Low iPhone App Usage Stats Don't Tell the Whole Story

ByABC News
February 23, 2009, 3:54 PM

— -- If the new Pinch Media report on iPhone applications usage is correct--essentially that we download and even pay for a lot of stuff we never really use--then I must be an anomaly (which isn't the worst thing I've been called). But I regularly use most of what I download. OK, not most, but let me explain. iPhone apps are an important part of my life.

Here are some "fun facts" taken from the report and quoted from another post here at PC World:

  • Fact #1: With free apps, a whopping 80 percent of people abandon their selections the day after their first interaction.
  • Fact #2: When it comes to paid apps, less than a third of users go back for more the following day.
  • Fact #3: Only 1 percent of people end up developing a long-term usage relationship with any given app. Instead, most tend to lose interest after only a few minutes.

And my response:

First, the large number of free downloads make it easy to try iPhone applications and just trash them if they don't meet a need. I guess Pinch finds this interesting, but it's hardly significant. Slightly more interesting is that people buy applications and then don’t use them.

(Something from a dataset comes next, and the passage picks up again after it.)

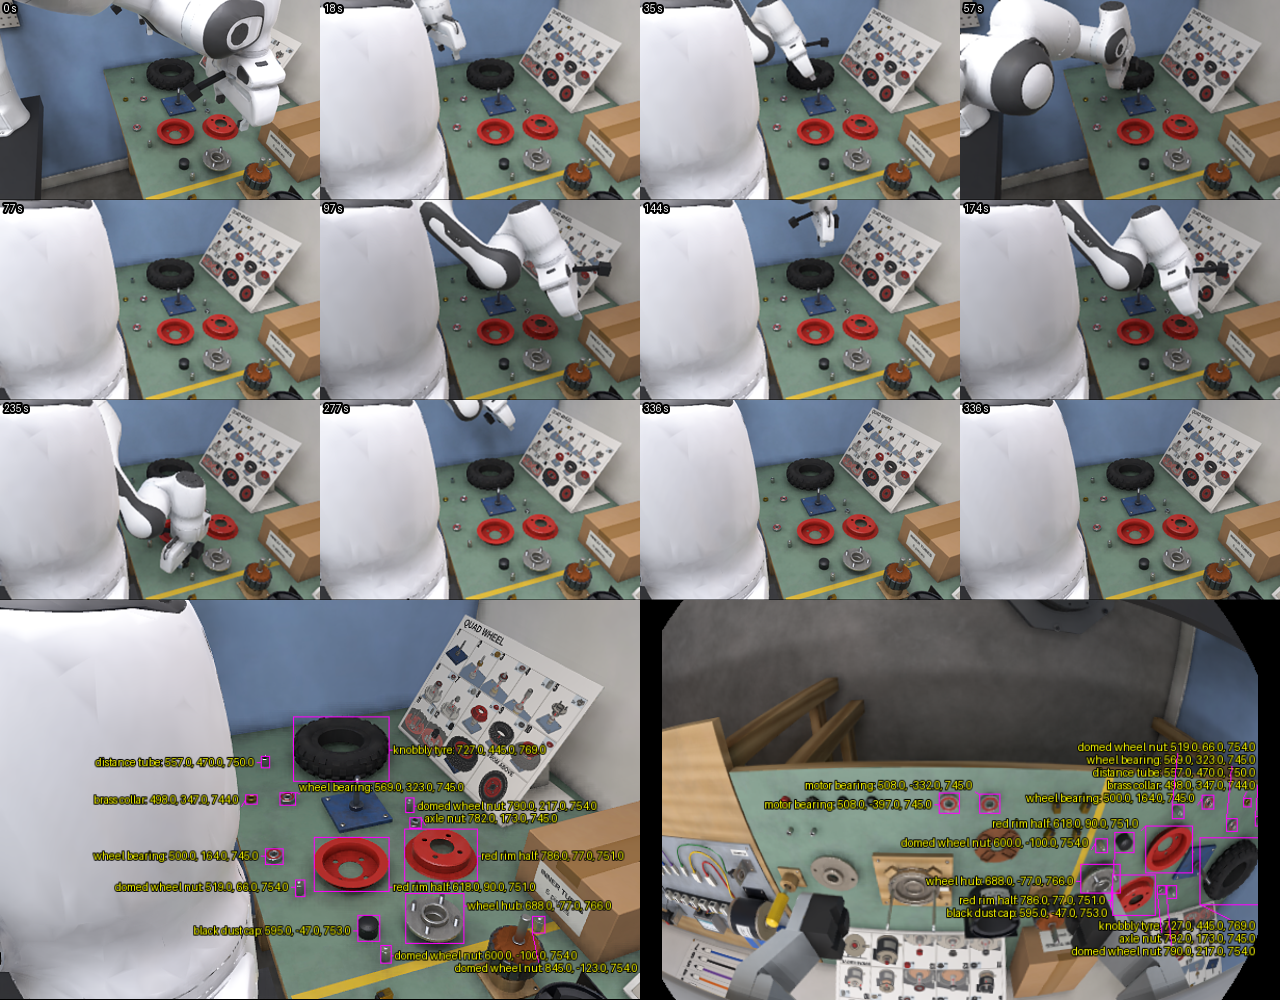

Again, given the low price of most iPhone applications, it's easy to pay a buck or two, download the app and decide its not worth the trouble or provide any value. Heck, I've even occasionally poured out a Starbucks coffee that I didn't like--and cost me more than most iPhone apps I've purchased.

What the report tells me is we need an easy way to "return" an iPhone app you don't like for a refund, say within the first 24 hours after downloading. That would help protect users against something else: The report suggests you can make a great deal of money selling a really bad application if the description and feedback can be made to seem positive enough.

As of this moment, I have downloaded 58 iPhone apps--I figure I found shocking once I started counting them. It would be impossible to install and easily use all of them on my iPhone simultaneously, and several do pretty much the same thing, besides. I have, for example, downloaded several free news and weather applications.

Of these 58 apps, I paid for about one-third of them. The most expensive was a field guide to western birds called iBird, for which I paid $9.95. I also have a paid copy of Distant Suns, the astronomy program, that cost $4.99. And I have a single game, Yahtzee Adventures, that cost me $2.99.

There are two or three programs I am sorry I paid 99-cents-apiece for, none of which make bodily noises, just in case you were wondering.

There are another four or five apps that I've decided I will never use and should delete from iTunes and my phone.

There are, however, nine or 10 iPhone applications that are either essential to me or that I want to carry because when I do need them they come in extremely handy. The Pinch Media study says there aren't many iPhone users who find applications as useful as I do, which is a shame since they help make my iPhone an extremely valuable device. I love way more than one percent of what I download.